Garcia‐Teresa 2007 A multicentre observational study that evaluated CVC‐related infections in children. Basis of exclusion: study design
Garcia‐Vazquez 2011 A before‐and‐after study that evaluated the effect of a hand hygiene promotion programme in reducing infections in an ICU. Basis of exclusion: study design
Garland 1996 An RCT that assessed the local reaction to a chlorhexidine gluconate‐impregnated antimicrobial dressing in very low birth weight infants. Basis of exclusion: population and intervention
Garland 2001 An RCT that compared chlorhexidine gluconate‐impregnated dressing with povidone‐iodine skin scrub for prevention of CVC‐related infections in neonates. Basis of exclusion: population
Garland 2009a An RCT that compared chlorhexidine gluconate with povidone‐iodine as skin antisepsis prior to CVC placement in neonates. Basis of exclusion: population
Garland 2009b An RCT that assessed the safety of chlorhexidine gluconate in neonates with percutaneously inserted central venous catheters. Basis of exclusion: population
Gilad 2006 A review article on prevention of catheter‐related BSI in the neonatal intensive care setting. Basis of exclusion: article type
Girard 2012 A longitudinal cohort study that compared two CVC cleaning protocols (containing alcohol‐based povidone‐iodine solution (Betadine alcolique) and chlorhexidine‐based antiseptic (Biseptine), respectively) administered in different periods.
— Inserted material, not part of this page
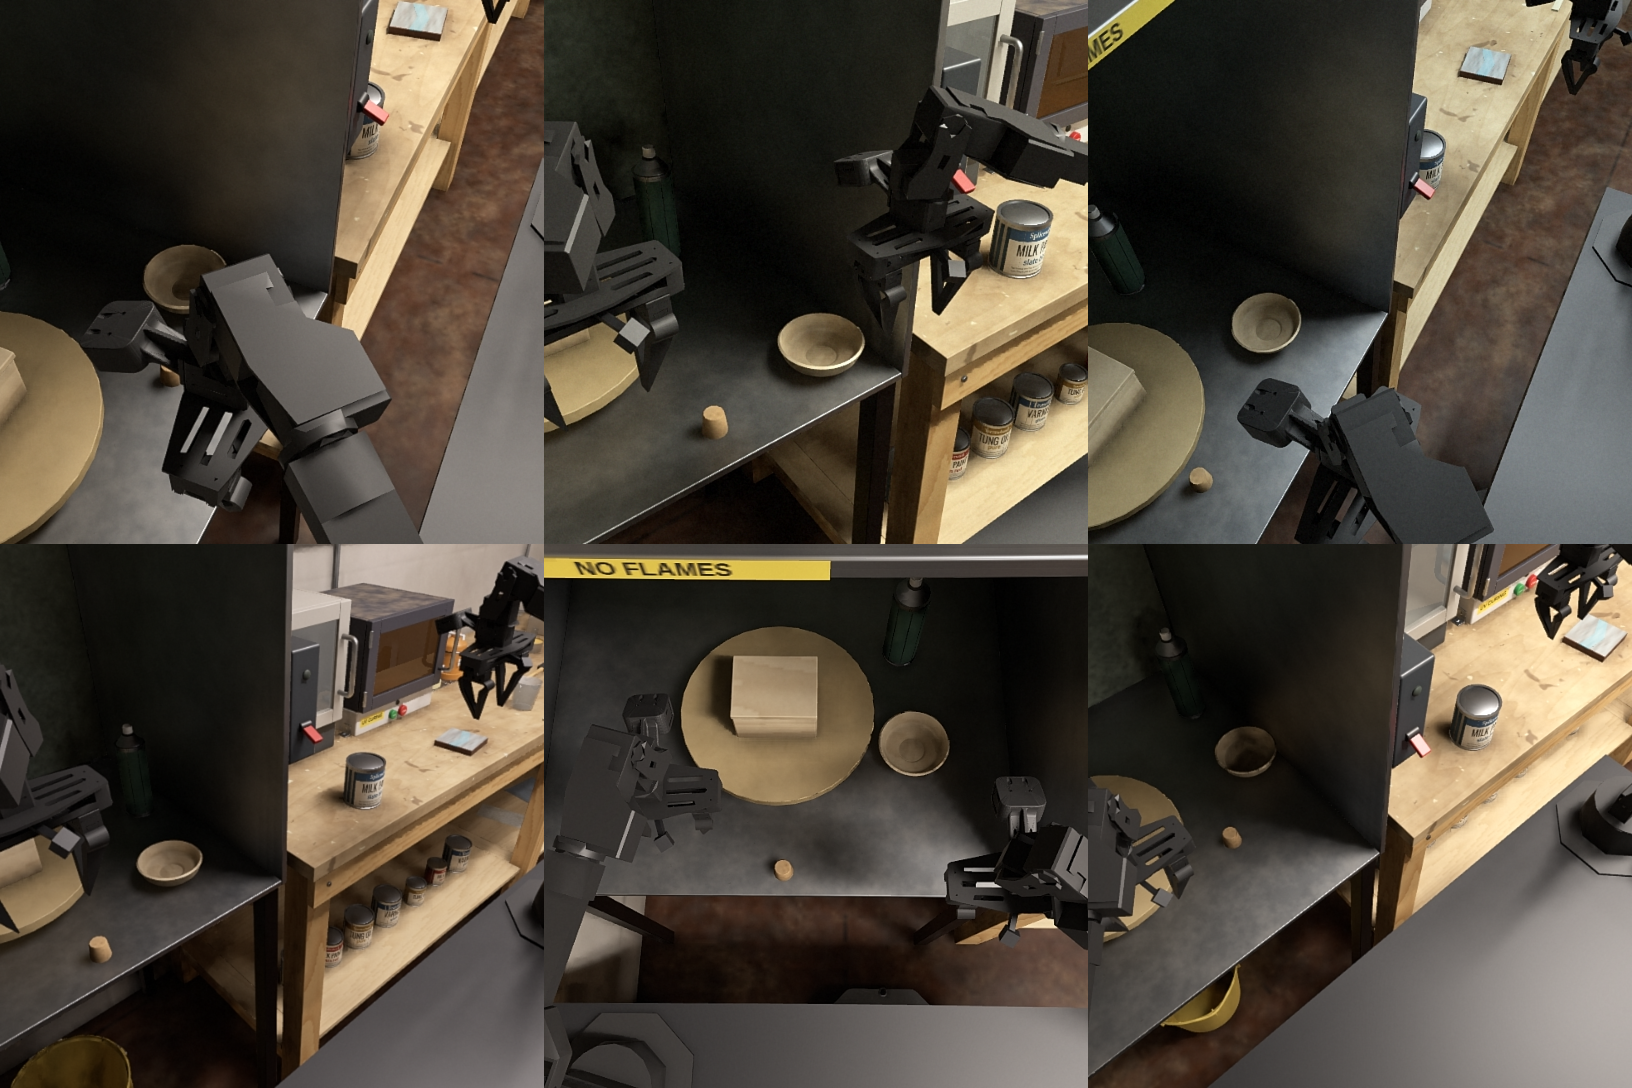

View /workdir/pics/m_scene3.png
Basis of exclusion: study design
Gnass 2004 A prospective, non‐randomised study that evaluated the effect of multiple infection control strategies in reducing catheter‐related infections. Basis of exclusion: study design
Gunst 2011 A non‐randomised trial that compared antiseptic‐impregnated CVC with peripherally‐inserted central line in reducing catheter‐related infections. Basis of exclusion: study design and intervention
Habibzadeh 2013 A commentary on an included study (Yousefshahi 2013)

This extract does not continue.